From Utility to Ritual:
Open Network for digital commerce For Axis bank
October 2022 - August 2023
business design
user experience
wireframing
interface design
art direction
OVERVIEW
Open Network for Digital Commerce is India’s open rail for commerce. We integrated it into Axis Bank's mobile application to meet people where they already bank and turn “pay bills and leave” into a simple daily loop. Starting with Groceries as the MVP, a frequent habit loop was envisioned. The experience is intentionally very Indian; hyperlocal art direction that feels like your local corner shop; paired with clear, legible value.
My Role
End-to-end delivery: research, IA, wireframes, visual design, art direction, dev handoff, QA audits
Team
2 Designers, 10 Developers, 2 Tech PMs, 1 Business PM
IMPACT
Groceries have the potential to create weekly/daily reasons to open Axis Mobile; shifting it from a once-a-month bills app to a household habit
Supporting Local
By surfacing kiranas inside Axis Mobile, every order became a small, habitual act of Make in India; strengthening community ties and brand trust
THE BUSINESS ASK
Axis Bank x ONDC:
Why here, why now?
Weaving ONDC into the Axis Mobile Banking App would reframe our app from being a once-in-a-while-utility to daily ritual. The vision was to house groceries and daily errands alongside financial products. More reasons to drop in, more moments to cross-sell hyper-personalised Axis Bank products.
Where ONDC would live in the app
We envisioned ONDC to be nested within GrabDeals; Axis Bank’s offers hub that aggregates partner discounts for all Axis customers. GrabDeals already has prime real estate on the landing screen and is also reachable via web search, so launching ONDC here lets us build on an existing habit.

OUR MVP
Groceries, A Strategic Choice
Groceries are the highest-frequency use case, creating the weekly loop that shifts Axis Mobile from utility to ritual.
In metros where dark stores are booming, we aim to restore real choice, ethical practices and build community ties.
INFORMATION ARCHITECTURE
Navigation that Grows with the Catalogue
FINDING OUR FOOTING IN AN OVERSATURATED MARKET
The Quick-Commerce Conditioning
To enter an oversaturated space with a head-start, we first had to get honest about why anyone taps “order groceries” at all.
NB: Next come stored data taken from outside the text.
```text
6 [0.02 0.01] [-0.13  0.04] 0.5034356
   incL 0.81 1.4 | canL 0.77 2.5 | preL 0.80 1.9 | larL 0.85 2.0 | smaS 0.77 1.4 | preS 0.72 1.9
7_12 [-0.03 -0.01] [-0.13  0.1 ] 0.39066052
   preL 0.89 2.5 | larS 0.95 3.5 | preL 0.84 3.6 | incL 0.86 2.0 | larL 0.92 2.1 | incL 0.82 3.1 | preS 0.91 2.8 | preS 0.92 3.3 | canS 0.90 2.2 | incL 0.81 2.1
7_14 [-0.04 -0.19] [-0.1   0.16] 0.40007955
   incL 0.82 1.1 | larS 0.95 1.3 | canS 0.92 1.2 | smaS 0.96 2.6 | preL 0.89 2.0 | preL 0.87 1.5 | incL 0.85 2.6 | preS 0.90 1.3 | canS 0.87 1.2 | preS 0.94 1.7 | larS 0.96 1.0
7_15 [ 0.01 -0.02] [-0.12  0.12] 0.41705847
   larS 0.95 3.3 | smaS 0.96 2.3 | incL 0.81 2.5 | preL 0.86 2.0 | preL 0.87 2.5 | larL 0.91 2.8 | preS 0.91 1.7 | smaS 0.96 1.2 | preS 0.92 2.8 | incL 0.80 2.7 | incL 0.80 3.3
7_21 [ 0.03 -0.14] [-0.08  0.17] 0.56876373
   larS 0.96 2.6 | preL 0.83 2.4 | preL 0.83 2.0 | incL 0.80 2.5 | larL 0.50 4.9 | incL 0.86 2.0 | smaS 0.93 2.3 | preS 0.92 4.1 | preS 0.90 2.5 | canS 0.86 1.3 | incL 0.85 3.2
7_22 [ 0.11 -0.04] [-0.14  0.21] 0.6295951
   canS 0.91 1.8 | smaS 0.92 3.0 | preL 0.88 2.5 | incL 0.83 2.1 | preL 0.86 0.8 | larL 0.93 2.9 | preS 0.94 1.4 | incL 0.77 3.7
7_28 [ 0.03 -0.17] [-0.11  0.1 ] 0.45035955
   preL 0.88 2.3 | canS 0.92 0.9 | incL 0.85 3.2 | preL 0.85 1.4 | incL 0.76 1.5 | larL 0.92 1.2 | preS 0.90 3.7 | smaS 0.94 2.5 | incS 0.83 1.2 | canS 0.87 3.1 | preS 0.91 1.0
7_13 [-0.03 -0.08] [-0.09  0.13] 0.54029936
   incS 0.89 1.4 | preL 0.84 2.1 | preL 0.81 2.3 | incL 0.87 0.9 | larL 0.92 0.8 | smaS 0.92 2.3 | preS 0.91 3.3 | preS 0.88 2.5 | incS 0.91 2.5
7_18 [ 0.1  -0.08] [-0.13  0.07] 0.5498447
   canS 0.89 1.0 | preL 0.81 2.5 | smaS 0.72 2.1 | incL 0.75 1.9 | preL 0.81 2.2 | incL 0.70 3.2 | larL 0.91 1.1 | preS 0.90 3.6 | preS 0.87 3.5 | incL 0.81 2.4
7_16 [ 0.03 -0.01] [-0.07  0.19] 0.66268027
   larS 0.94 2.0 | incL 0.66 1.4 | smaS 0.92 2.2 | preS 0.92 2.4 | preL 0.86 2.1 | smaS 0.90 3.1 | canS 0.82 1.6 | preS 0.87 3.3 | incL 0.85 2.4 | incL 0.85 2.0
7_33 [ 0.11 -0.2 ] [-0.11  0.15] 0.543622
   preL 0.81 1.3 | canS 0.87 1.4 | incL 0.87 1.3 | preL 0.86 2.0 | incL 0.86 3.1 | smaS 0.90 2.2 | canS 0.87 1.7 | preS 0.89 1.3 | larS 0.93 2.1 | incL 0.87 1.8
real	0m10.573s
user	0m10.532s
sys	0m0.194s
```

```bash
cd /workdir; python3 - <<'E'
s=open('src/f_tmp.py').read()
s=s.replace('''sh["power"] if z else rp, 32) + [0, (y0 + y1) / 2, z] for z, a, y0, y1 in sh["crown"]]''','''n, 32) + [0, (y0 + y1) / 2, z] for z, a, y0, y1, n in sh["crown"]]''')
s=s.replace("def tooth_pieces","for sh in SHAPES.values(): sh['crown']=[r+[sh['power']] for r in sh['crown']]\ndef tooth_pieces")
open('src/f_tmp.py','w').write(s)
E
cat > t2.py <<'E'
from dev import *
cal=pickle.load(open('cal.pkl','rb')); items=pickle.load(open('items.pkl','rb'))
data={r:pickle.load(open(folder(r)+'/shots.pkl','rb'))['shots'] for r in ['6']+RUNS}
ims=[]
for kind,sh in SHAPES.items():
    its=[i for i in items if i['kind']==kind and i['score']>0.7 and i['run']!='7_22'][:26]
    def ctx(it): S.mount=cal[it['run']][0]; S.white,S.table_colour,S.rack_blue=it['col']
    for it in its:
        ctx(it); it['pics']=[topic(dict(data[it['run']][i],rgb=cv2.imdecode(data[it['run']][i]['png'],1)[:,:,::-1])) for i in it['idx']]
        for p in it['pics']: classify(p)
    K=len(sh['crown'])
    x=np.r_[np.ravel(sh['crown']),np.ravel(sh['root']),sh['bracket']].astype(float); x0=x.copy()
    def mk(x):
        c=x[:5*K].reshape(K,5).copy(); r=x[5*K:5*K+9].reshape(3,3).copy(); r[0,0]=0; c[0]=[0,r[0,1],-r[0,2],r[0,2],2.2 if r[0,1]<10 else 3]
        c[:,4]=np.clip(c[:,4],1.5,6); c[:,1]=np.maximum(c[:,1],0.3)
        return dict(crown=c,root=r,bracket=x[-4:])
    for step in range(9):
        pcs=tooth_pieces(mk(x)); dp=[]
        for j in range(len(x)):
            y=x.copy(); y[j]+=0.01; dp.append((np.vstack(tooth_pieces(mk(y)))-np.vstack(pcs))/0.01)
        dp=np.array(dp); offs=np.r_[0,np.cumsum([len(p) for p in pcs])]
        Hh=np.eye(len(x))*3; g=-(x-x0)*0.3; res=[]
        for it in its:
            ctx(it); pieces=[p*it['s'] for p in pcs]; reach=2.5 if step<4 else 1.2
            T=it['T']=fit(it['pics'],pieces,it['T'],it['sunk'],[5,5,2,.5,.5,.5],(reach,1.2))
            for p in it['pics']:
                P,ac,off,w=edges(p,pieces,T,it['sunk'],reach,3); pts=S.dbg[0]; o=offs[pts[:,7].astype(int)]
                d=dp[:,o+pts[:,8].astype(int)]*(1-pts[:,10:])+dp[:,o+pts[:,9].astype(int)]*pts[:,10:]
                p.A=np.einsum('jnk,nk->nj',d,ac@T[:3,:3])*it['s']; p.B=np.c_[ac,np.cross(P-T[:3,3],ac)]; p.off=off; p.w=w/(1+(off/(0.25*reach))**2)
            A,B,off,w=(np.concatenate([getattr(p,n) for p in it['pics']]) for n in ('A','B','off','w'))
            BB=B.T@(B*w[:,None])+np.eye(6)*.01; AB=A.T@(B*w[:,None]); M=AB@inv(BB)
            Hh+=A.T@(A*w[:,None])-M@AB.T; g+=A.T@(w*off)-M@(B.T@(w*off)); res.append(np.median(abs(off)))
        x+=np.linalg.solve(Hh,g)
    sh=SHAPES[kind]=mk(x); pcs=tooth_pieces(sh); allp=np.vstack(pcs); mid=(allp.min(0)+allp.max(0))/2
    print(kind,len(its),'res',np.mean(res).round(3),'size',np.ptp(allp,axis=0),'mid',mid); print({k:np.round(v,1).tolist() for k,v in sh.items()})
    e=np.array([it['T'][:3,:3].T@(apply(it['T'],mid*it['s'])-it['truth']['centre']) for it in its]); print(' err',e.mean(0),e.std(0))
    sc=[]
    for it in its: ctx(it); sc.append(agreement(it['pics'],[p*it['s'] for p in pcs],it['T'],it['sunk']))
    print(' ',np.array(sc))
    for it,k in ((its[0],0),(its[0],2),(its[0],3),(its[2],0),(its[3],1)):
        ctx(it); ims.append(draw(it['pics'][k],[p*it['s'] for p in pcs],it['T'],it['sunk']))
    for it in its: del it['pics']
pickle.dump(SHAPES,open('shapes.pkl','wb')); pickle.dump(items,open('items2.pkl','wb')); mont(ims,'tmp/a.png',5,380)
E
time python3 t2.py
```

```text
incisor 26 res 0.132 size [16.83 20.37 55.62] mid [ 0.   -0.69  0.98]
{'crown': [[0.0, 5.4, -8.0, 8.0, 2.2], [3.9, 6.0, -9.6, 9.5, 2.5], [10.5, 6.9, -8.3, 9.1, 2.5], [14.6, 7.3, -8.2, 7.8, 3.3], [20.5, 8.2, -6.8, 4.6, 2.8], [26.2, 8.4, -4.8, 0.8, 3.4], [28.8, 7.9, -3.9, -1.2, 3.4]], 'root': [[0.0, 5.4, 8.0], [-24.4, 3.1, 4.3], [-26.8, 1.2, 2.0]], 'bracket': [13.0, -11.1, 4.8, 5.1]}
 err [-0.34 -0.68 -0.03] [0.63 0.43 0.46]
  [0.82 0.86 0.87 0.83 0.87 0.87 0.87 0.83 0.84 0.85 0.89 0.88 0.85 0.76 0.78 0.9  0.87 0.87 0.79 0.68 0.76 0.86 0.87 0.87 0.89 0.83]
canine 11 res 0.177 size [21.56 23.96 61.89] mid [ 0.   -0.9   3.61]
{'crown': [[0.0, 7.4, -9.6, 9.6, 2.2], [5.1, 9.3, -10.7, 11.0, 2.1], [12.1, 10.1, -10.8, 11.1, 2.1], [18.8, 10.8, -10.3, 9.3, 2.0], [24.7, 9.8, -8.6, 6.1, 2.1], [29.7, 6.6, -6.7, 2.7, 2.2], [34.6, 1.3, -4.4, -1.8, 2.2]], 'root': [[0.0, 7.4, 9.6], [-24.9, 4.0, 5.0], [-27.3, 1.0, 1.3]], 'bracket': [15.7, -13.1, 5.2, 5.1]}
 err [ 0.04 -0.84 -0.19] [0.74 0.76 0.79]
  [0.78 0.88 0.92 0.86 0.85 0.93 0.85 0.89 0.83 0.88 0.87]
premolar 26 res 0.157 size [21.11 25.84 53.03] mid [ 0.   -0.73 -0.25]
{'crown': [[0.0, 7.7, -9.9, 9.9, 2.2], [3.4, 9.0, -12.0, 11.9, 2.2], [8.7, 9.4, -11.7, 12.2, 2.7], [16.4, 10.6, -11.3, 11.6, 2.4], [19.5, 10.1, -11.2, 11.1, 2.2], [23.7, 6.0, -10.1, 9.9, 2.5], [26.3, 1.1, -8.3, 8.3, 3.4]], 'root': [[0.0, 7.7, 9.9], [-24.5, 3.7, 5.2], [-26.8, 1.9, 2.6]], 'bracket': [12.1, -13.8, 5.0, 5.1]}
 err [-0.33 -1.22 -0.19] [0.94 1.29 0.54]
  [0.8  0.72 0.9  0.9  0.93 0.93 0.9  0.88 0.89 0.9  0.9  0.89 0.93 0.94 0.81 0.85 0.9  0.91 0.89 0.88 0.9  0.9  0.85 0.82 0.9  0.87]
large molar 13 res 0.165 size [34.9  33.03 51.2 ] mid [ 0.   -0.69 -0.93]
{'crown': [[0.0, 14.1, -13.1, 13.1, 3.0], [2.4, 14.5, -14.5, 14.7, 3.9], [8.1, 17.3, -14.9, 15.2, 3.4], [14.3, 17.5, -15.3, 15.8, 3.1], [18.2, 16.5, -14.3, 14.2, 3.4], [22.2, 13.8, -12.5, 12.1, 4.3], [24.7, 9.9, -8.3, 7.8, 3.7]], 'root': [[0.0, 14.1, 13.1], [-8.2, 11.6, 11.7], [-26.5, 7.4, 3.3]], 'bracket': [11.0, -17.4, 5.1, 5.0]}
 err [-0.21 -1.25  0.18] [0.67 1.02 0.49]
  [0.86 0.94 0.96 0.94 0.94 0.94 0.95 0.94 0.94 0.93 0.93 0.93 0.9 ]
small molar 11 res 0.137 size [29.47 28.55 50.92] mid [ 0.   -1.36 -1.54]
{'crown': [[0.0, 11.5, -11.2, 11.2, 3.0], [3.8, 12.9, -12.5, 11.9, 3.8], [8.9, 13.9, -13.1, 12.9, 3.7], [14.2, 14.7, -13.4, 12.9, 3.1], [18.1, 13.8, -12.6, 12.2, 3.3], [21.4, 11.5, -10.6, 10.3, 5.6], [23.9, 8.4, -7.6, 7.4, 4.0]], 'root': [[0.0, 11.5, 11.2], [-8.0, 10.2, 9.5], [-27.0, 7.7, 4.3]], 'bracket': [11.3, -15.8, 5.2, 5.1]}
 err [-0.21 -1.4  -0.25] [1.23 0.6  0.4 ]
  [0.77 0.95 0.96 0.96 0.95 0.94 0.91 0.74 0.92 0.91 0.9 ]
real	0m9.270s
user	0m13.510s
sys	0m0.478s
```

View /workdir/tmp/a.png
It’s almost always two things: price and speed; a habit quick-commerce has conditioned.
But on ONDC we’re a buyer app. We don’t control the delivery clock (that’s with logistics partners), and because sellers are listed on the ONDC network, we don’t “own” price either. So if we can’t win on time or set price, what’s our edge?
We chose to put the neighbourhood back into e-grocery and let Axis do what Axis does best: trust, community uplifting and clear savings. And so our hook became;
How might we create a novel e-commerce platform that leverages the feeling of 'Make In India' to pivot customers from their existing shopping modes?
Bringing Emotion Back to a Templatised Space
Because ONDC is a government-backed push to democratise e-commerce, we anchored the art direction in a Make in India, local-first story; not marketplace gloss, but the warmth of your neighbourhood kirana.
MULTI-STORE ORDERS
Order Ek, Dukan Anek
1 Store, Many Orders


MAKING VALUE TANGIBLE


OPTIMISED PAYMENTS


CUMULATIVE SAVINGS
MARKETING COLLATERALS
From Screens, To the Streets
IN RETROSPECT
My very first corporate mammoth project
What stretched me wasn’t just the complexity; it was learning how to stay focused inside it. I learned to hold one story that everyone could repeat: why Groceries first, what the thinnest 0→1 needed to prove, and how “very-Indian, kirana-first” could live inside Axis guardrails. The real growth was in translation and pace. I got comfortable moving from big intent to a small, provable slice; from moodboards to “show-don’t-tell” prototypes; from ideas to PRDs that helped engineering commit without killing momentum. Agile methodology became rhythm: short check-ins, honest trade-offs, and visible decisions. Most importantly, I learned to hold my own in a room full of strong personalities, and advocate for design decisions.
Products get shelved, but we learn, and the show goes on
This project taught me to separate outcome from growth. When business priorities shifted, I learned to let the product go without losing the work. I now design for portability: patterns that travel (multi-store cart, native Axis checkout, total-savings), decisions that are legible later, and “kill/keep” criteria set early so we learn fast, not just hope. Rejection also changed shape for me. Instead of arguing longer, I prototype sooner; instead of taking it personally, I document the why and carry the useful bits forward. The quiet skill I gained is emotional hygiene; be clear, be brave, be kind; and keep momentum. That mindset is what I’ve taken into my practise.